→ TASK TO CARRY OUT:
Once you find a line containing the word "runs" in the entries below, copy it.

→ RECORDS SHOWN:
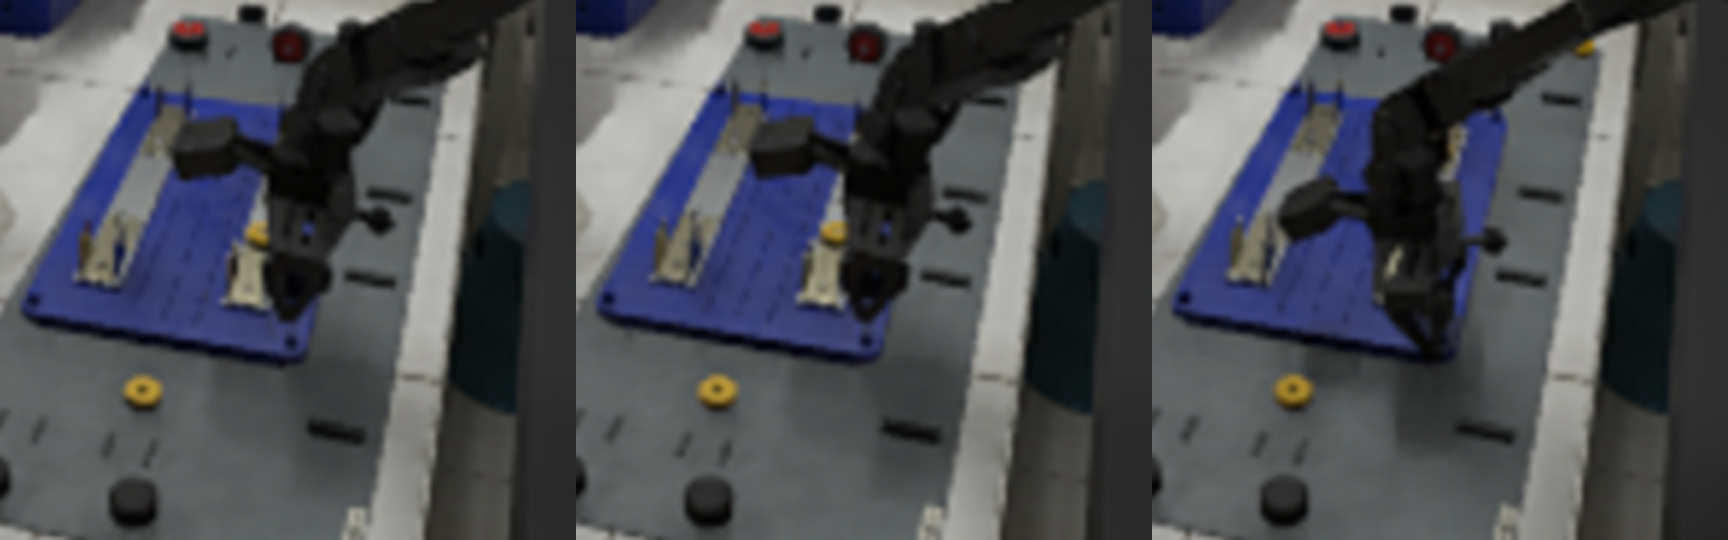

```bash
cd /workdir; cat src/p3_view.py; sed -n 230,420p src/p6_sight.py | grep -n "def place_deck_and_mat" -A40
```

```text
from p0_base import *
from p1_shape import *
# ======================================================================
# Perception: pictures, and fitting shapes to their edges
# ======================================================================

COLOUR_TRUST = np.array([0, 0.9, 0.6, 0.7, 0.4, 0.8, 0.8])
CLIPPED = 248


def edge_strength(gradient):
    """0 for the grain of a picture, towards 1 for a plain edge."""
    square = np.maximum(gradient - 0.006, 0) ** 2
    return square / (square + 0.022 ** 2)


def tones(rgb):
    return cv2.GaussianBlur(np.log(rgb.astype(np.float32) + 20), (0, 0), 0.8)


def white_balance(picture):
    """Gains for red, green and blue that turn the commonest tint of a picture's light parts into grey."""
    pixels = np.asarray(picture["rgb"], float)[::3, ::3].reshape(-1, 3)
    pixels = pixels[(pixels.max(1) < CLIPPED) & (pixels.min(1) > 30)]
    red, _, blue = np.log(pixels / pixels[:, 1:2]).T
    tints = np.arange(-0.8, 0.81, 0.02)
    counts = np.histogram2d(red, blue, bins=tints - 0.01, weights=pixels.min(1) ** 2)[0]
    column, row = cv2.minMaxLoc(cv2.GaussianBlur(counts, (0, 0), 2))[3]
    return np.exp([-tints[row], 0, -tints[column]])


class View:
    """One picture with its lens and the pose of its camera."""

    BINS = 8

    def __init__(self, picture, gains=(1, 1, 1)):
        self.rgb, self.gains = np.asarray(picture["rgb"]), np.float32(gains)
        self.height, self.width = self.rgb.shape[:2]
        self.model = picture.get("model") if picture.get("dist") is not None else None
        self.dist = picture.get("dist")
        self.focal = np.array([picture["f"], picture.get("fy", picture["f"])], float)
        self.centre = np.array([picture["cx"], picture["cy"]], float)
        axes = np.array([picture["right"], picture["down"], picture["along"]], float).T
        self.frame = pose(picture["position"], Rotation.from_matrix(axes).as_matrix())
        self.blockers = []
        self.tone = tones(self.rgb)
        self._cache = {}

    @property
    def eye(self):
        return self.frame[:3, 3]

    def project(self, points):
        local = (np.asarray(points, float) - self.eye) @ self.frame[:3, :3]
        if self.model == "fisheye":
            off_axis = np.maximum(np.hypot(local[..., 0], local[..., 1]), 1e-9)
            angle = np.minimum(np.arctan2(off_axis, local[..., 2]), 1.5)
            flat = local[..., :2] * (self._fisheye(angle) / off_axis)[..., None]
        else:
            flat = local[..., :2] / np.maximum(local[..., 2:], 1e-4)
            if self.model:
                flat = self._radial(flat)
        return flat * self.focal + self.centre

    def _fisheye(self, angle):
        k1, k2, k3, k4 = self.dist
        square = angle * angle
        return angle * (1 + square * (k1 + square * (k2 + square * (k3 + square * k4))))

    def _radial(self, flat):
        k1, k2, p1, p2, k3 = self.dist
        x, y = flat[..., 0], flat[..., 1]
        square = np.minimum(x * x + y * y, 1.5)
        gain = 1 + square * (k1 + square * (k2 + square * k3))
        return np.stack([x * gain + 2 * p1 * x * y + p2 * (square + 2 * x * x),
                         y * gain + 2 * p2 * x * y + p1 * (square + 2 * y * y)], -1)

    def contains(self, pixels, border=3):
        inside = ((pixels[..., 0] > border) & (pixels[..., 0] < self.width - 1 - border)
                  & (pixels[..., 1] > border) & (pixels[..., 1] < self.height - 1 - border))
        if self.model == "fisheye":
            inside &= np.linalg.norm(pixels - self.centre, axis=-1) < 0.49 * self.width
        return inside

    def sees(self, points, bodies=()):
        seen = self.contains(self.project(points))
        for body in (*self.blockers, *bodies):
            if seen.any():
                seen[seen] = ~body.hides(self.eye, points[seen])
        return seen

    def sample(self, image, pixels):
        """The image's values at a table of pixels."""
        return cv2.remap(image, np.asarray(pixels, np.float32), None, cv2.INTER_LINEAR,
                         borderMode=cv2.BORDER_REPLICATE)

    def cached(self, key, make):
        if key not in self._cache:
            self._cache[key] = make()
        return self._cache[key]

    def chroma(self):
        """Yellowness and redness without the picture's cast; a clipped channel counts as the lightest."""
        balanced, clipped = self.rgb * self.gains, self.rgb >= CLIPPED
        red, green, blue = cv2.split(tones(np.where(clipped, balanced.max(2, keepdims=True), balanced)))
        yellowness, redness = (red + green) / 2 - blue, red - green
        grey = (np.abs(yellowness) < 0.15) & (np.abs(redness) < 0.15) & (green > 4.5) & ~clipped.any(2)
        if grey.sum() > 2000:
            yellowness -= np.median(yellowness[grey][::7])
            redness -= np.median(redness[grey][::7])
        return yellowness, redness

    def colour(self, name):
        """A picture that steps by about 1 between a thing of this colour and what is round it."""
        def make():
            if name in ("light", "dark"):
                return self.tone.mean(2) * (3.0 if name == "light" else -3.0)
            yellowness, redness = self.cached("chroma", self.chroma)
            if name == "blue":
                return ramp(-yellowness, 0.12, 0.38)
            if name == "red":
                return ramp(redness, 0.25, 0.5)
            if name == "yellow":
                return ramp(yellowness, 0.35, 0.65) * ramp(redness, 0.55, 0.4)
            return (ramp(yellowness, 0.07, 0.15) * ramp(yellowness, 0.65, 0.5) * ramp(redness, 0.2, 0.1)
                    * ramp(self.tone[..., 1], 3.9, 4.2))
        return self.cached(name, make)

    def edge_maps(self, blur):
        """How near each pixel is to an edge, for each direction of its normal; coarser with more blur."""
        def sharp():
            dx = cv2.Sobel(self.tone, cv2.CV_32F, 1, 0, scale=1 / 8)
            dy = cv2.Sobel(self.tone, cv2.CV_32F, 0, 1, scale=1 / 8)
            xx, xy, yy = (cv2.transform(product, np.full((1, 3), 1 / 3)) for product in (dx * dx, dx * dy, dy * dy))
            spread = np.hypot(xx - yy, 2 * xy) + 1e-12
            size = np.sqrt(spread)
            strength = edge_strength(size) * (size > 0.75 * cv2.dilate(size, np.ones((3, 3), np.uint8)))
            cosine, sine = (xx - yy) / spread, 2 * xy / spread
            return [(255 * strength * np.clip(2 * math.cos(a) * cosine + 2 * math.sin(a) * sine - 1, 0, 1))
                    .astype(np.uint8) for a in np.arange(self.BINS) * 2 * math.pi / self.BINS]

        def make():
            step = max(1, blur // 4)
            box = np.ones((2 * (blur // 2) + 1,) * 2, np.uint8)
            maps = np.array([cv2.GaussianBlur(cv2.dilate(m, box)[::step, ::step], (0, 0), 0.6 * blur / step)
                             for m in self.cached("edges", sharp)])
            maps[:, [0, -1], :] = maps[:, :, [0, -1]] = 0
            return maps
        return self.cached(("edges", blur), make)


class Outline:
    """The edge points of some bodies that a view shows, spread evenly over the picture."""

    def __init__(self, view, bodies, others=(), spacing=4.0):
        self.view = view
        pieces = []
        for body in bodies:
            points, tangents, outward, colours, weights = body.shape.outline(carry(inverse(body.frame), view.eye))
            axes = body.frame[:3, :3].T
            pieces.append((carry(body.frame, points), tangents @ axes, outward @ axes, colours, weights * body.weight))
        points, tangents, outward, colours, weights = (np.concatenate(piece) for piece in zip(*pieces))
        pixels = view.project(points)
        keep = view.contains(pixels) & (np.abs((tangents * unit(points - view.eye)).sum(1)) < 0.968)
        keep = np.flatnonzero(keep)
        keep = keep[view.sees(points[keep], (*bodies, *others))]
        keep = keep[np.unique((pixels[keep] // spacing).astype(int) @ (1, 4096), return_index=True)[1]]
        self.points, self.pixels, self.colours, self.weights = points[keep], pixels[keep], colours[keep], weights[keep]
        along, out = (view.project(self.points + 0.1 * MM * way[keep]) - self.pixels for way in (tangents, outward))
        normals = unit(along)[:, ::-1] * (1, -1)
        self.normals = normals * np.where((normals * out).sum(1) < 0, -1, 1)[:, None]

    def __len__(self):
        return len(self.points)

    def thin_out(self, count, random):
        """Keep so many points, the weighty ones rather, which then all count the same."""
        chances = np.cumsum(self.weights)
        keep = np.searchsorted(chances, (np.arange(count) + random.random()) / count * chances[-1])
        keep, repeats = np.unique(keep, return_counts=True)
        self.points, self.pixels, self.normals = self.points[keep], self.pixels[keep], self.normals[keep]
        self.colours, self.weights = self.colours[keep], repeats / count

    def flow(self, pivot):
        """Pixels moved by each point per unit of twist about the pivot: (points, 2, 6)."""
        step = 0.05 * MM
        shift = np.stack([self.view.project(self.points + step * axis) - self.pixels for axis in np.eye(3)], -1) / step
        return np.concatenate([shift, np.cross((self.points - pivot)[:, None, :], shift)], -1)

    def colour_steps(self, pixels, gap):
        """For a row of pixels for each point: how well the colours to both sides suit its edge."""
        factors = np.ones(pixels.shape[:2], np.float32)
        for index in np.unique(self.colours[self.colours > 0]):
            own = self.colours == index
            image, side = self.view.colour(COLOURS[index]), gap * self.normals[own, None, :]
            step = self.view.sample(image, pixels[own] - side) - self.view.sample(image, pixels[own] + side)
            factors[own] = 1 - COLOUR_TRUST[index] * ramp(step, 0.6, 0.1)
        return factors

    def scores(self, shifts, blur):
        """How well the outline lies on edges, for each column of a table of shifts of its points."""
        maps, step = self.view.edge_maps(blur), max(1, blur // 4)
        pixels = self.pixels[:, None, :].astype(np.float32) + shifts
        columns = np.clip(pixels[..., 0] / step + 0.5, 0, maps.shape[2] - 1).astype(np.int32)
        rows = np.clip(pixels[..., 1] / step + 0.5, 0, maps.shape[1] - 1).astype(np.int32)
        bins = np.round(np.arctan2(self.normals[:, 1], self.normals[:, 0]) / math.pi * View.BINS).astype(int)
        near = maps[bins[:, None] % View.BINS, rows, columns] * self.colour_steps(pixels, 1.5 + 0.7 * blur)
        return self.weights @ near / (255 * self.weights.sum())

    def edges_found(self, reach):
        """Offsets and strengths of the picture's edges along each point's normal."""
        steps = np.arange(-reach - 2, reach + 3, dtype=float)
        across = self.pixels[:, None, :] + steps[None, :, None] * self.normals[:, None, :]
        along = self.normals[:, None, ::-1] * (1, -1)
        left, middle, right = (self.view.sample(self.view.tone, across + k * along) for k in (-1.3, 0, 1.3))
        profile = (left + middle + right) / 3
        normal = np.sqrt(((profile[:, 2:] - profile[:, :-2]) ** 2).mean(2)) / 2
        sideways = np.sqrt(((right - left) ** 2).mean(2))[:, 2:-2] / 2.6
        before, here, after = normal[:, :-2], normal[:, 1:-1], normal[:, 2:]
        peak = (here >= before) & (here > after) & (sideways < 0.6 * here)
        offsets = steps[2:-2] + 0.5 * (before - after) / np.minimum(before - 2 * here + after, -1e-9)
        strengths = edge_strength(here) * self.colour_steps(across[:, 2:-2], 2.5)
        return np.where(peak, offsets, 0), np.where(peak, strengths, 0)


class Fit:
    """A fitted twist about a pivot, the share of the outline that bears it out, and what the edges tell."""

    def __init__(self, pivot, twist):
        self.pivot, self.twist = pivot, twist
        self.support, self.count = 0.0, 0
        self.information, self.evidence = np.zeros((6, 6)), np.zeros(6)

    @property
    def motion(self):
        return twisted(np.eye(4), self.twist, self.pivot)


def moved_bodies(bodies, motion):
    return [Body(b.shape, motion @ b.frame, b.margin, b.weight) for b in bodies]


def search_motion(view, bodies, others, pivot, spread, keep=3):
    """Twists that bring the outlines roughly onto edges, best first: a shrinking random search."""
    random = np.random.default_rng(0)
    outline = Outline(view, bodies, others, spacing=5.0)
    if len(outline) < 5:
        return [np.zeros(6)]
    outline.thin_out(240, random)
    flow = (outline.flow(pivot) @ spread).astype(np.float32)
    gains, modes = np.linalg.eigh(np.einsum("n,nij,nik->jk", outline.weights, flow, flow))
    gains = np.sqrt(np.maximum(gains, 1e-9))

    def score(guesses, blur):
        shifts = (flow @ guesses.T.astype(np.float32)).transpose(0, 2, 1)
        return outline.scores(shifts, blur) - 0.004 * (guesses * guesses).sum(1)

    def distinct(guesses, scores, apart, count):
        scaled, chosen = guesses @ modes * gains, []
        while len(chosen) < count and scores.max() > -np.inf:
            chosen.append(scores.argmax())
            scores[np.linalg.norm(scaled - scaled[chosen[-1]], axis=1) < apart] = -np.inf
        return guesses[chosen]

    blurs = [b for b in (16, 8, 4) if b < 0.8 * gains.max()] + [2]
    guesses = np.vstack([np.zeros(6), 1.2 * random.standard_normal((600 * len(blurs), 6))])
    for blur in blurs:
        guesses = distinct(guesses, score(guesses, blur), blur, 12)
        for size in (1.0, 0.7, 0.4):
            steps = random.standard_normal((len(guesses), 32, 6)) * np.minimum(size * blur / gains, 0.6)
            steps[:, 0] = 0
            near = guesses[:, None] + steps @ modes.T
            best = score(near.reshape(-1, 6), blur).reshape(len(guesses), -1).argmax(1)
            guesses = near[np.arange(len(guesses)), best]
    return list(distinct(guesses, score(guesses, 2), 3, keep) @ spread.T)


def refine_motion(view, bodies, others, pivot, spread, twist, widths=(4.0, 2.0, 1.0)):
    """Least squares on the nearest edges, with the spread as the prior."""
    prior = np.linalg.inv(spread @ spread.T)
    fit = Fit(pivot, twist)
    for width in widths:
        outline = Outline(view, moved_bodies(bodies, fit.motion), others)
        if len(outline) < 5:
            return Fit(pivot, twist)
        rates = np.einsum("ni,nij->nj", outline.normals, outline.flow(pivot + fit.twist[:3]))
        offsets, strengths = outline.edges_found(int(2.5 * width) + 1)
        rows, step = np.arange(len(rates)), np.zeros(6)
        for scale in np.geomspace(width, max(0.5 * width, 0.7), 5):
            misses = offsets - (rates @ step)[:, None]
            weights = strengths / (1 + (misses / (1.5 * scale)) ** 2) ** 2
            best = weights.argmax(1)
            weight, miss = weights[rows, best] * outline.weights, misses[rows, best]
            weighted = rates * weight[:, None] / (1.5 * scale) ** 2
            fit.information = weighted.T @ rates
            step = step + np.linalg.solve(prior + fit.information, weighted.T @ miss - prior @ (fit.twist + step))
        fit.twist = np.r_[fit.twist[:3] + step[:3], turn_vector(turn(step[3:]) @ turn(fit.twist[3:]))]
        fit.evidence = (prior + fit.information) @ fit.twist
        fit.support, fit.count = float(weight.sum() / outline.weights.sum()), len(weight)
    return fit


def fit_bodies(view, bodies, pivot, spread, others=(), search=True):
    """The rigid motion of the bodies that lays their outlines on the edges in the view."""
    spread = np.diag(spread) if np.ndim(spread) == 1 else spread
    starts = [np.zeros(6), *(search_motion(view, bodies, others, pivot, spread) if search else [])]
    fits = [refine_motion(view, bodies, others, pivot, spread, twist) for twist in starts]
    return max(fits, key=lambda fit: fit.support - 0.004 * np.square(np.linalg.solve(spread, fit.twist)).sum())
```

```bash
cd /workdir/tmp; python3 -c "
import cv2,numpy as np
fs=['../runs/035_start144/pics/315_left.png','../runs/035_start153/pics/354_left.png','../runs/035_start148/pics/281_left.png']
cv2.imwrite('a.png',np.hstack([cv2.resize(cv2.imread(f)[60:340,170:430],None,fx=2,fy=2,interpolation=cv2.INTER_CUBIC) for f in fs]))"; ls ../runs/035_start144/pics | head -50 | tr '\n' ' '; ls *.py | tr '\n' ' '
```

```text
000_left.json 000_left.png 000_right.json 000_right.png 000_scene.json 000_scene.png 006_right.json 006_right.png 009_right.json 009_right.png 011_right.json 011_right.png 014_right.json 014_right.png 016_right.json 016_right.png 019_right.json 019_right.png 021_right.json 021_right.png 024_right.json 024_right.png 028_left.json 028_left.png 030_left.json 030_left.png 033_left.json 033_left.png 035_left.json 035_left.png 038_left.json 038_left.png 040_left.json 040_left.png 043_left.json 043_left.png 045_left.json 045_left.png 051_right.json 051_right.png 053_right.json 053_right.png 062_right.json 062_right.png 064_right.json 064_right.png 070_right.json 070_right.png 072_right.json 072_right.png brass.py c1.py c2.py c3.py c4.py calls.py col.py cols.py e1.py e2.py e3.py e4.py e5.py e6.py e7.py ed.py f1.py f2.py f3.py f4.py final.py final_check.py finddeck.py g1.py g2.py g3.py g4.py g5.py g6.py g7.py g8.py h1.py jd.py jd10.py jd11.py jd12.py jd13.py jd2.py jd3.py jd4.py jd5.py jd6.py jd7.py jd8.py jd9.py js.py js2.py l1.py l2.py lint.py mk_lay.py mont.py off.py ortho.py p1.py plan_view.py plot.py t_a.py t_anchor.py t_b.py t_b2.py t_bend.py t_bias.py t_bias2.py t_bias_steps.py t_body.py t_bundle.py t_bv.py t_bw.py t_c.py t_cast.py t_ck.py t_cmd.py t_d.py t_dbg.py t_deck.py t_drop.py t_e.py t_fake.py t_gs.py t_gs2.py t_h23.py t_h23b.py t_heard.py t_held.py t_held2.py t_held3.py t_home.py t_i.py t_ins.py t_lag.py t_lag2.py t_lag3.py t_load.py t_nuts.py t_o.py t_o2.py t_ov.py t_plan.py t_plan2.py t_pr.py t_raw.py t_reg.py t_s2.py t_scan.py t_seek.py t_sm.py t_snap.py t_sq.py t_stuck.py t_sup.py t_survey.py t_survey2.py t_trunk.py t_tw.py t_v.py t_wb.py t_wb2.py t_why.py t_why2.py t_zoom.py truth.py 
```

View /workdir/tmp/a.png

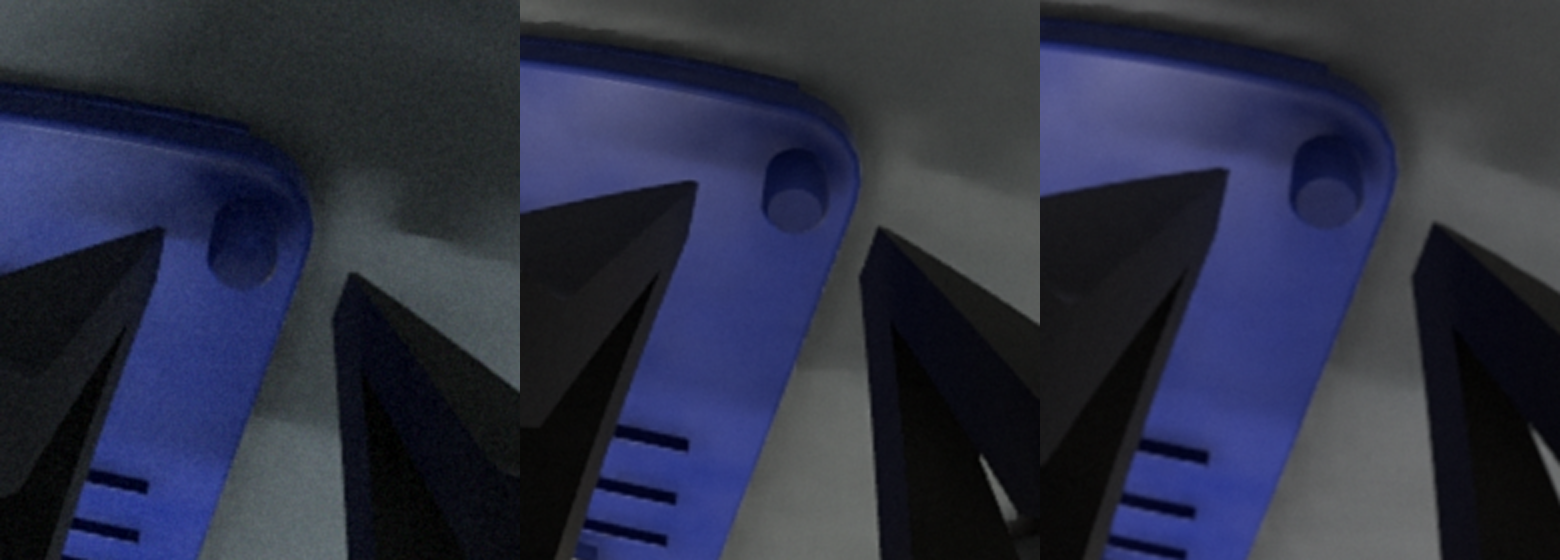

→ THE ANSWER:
fs=['../runs/035_start144/pics/315_left.png','../runs/035_start153/pics/354_left.png','../runs/035_start148/pics/281_left.png']
cv2.imwrite('a.png',np.hstack([cv2.resize(cv2.imread(f)[60:340,170:430],None,fx=2,fy=2,interpolation=cv2.INTER_CUBIC) for f in fs]))"; ls ../runs/035_start144/pics | head -50 | tr '\n' ' '; ls *.py | tr '\n' ' '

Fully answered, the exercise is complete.